Pois bem: sempre tive uma grande inveja desse tipo de pessoa e desse tipo de casa. Não que eu nunca o tenha vivido - acredito que bastante, na infância. Mas, como disse, depois desse momento de "grandinha", confesso que me arrebatei pelas ruas do mundo. Foi paixão à primeira vista. E casa começa a virar esse lugar do ordinário chato, "essas pessoas da sala de jantar", e é sempre mais interessante desbravar o mundo lá fora.Claro, porque difícil é desbravar o mundo aqui dentro (de mim, não da casa). E digo mais: dizia a mim mesma, em pensamento, que egoístas eram essas pessoas, por dedicarem tanto tempo a si próprias, ora vejam só.

Pois é. Ao mesmo tempo, sempre gostei de "casa". Talvez só por isso tenha me metido numa faculdade de arquitetura (tolinha...). Gosto de "casa"no sentido quase platônico, da idéia de casa, justamente de cultivar a casa, tapetinhos, cortinas, paredes coloridas e essas coisas.
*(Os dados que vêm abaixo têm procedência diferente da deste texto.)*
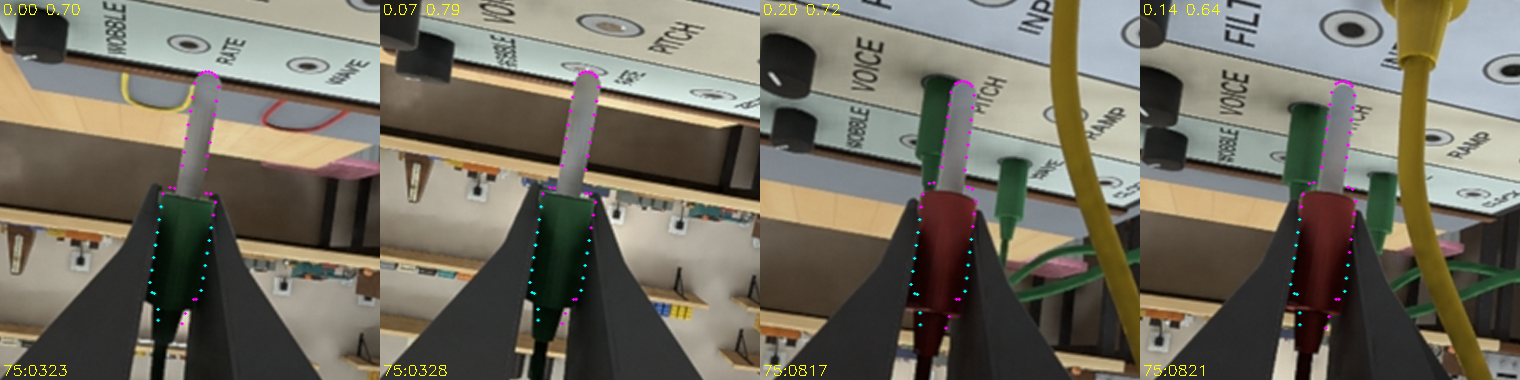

Me traz uma sensação de "gente grande".




Le début











Nova nesse negócio de blog, deixo aqui logo meus créditos / agradecimentos a la "eslava de sol", que pelo visto 'quer ver de novo a sua luz', e que me deixou muito contente de visitar algumas de suas frestinhas.


E devo dizer porque 'à vista' ?
À vista está tudo aquilo que não podemos ainda propriamente tatear, mas que está sim, à nossa frente, em instantes de imaginação de terra firme.
A crase remete a um sujeito/objeto externo à expressão, que necessariamente não é o mesmo sujeito da ação (aquele que vê).
Interessante este pré-requisito da existência de dois - um para ver e outro para ser visto - de forma a trocarem segundos e feixes de luz.